Скоро весь город узнал о странном происшествии, и карфагеняне разделились на два лагеря: одни негодовали, другие, наоборот, уверяли, что давным-давно пора оставить старомодную тогу, в которую удобно только заворачивать мертвецов. Однако цвет магистратуры, богатые торговцы и образованные люди были среди тех, кто негодовал. По рукам ходили стишки, в них зло высмеивался чудак, променявший торжественное одеяние римлян на плащ бродяги. Его называли в эпиграммах варваром, башмачником и еще более обидными словами.
В ответ на нападки Тертулиан написал «Трактат о плаще», где во всеоружии диалектики и риторических метафор отстаивал право всякого человека носить паллий, это излюбленное одеяние Марка Аврелия. Трактат представлял писателю возможность лишний раз напомнить согражданам и даже в Риме, что Тертулиан еще не растерял цветы эллинского красноречия с тех пор, как оставил веру отцов и склонился к учению Христа.
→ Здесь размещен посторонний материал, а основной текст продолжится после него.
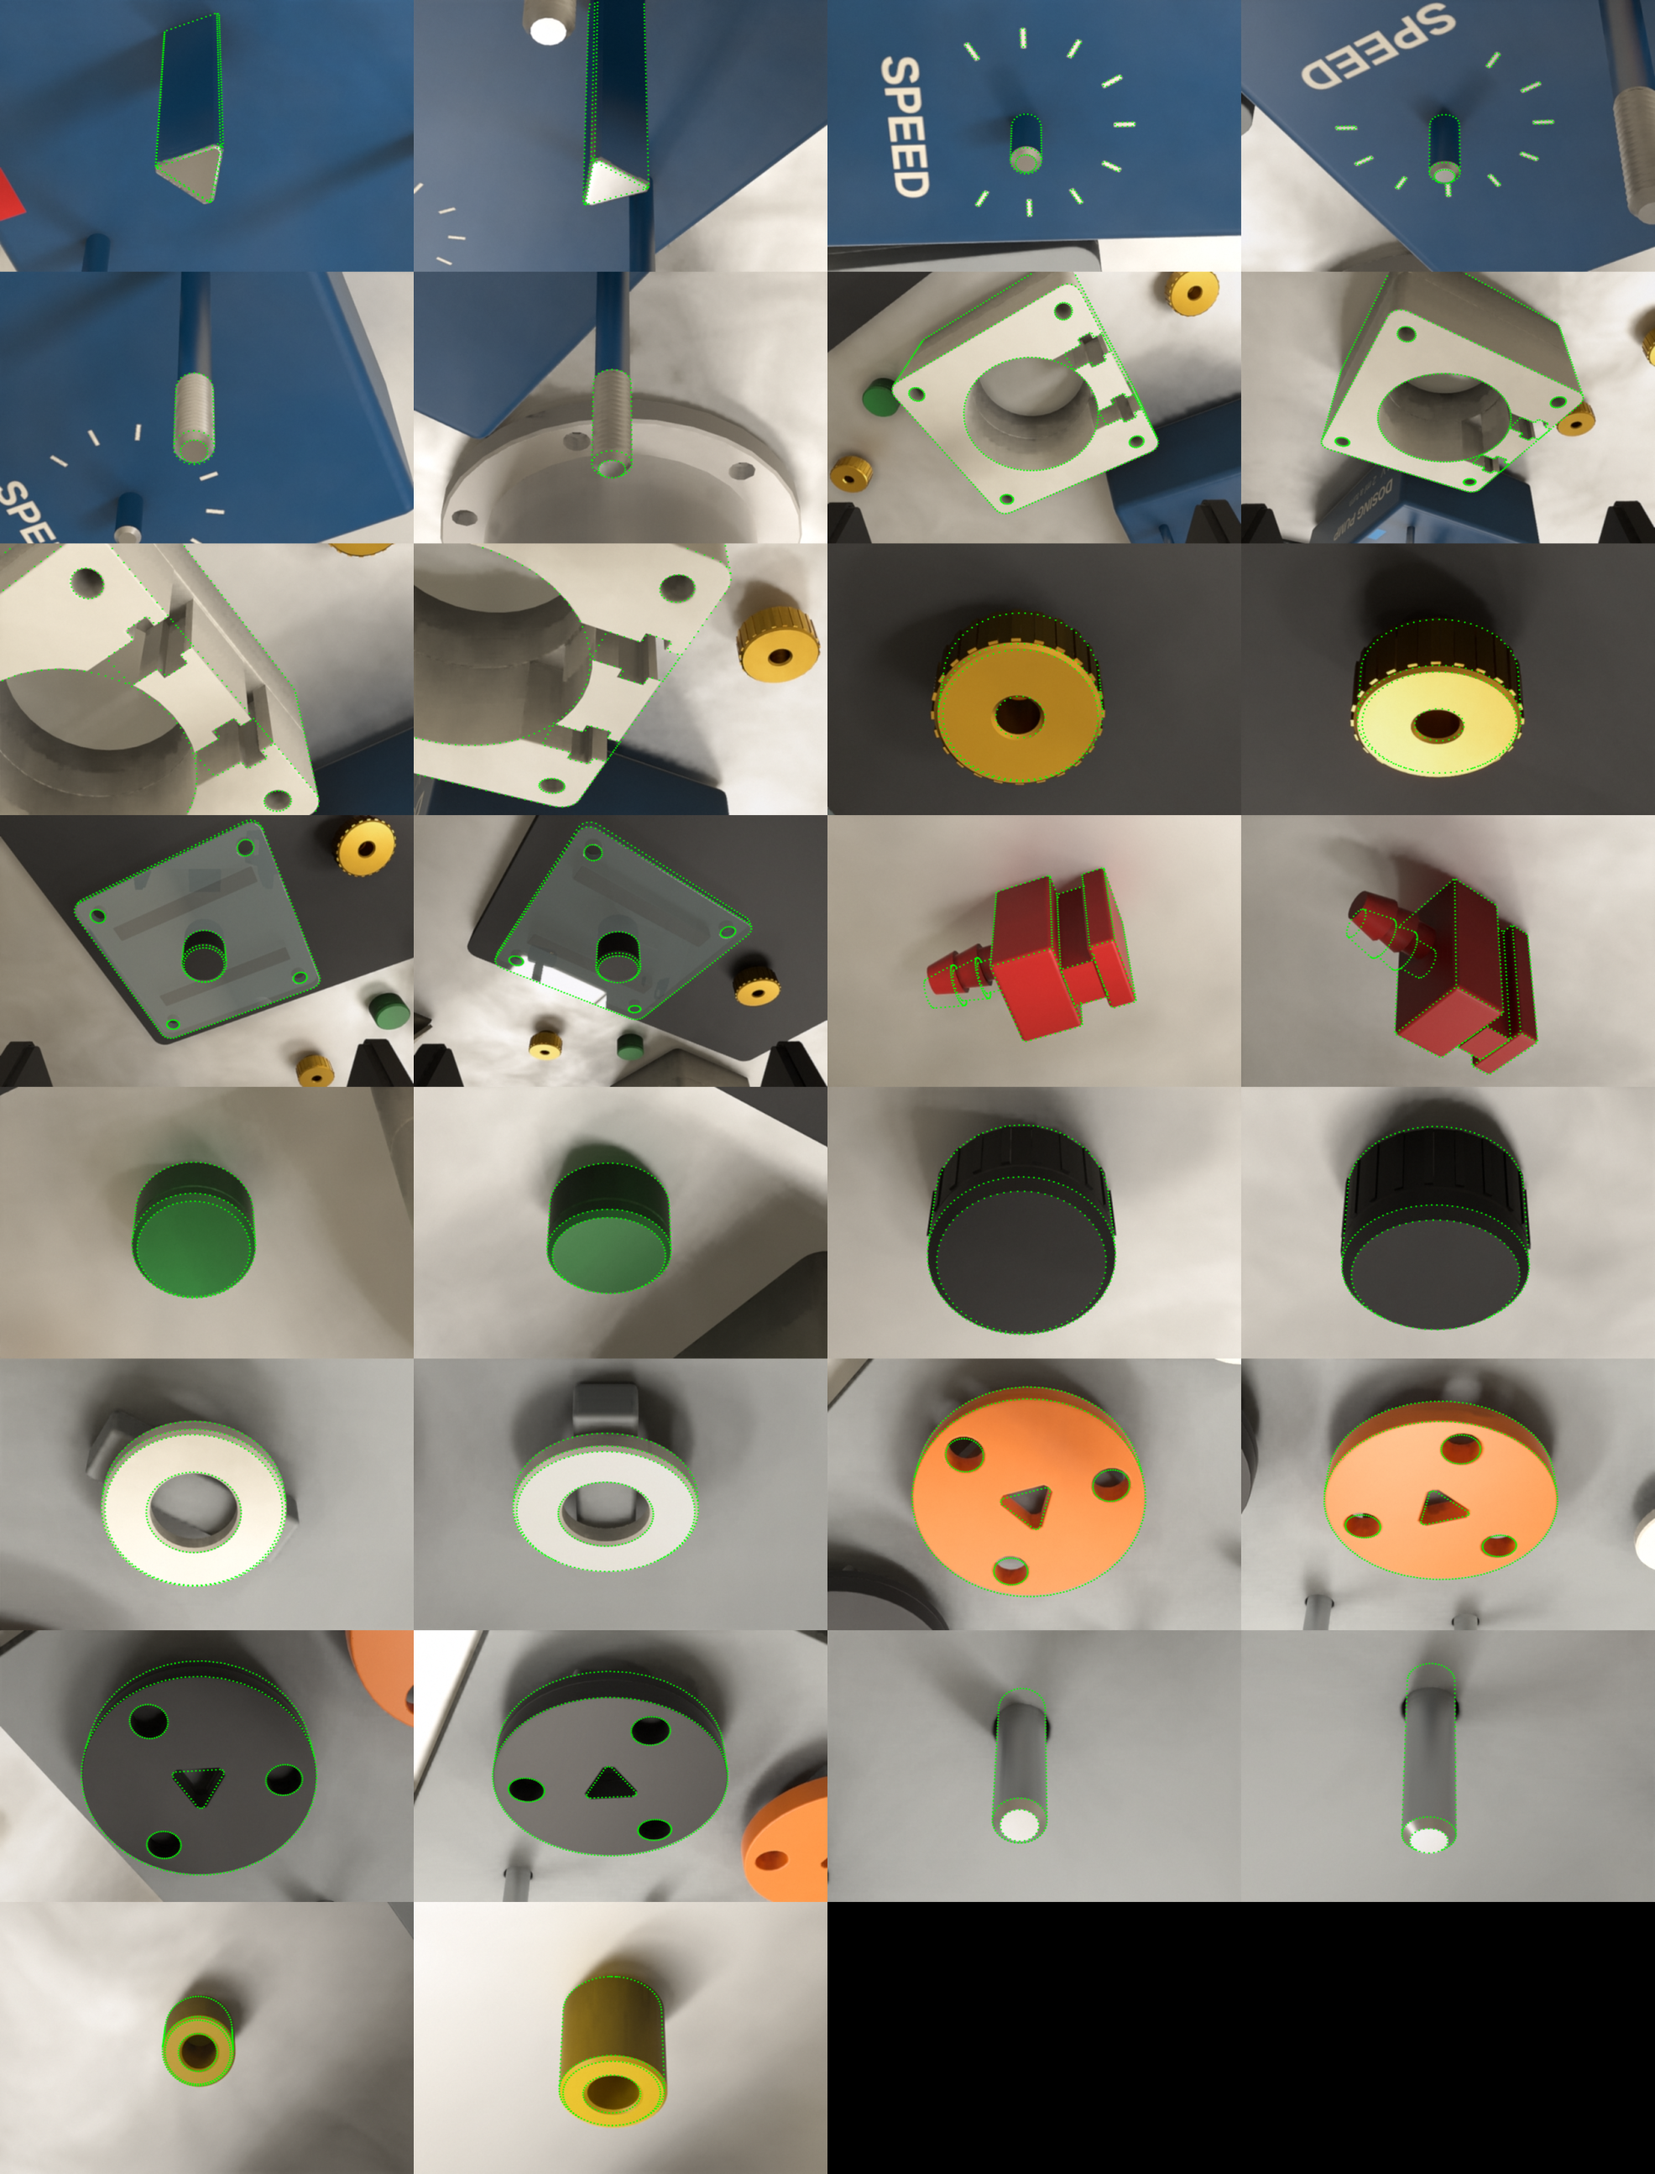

Но были написаны Тертулианом и другие книги, волновавшие христианский мир и поэтому переведенные на греческий язык. Пылкий и нетерпимый, Тертулиан ни на йоту не отступал от древних правил. В его жилах текла огненная африканская кровь, и он был одним из тех, кто рыл яму между обществом и церковью – тот страшный для слабых духом ров, который более покладистые всячески старались засыпать. Умеренным, во всяком случае, не нравилось, что Тертулиан мешал им осторожно вести корабль церкви среди бедствий и требовал, чтобы двери христианских домов не украшались гирляндами и светильниками по поводу кровопролитий, чтобы ремесленники, исповедующие христианское учение, не оскверняли руки деланием идолов, чтобы христиане не занимали общественных должностей, связанных с принесением ложным богам жертвенного мяса. Более спокойные пожимали плечами. К чему такая непримиримость, когда жизнь идет своим чередом? В конце концов Тертулиан покинул кафолическую церковь, найдя убежище в лоне монтанистов, не желавших идти на уступки и не признававших, что каждому дню довлеет его злоба. Но африканский лев дряхлел, и его голос уже не потрясал, как раньше, сердца.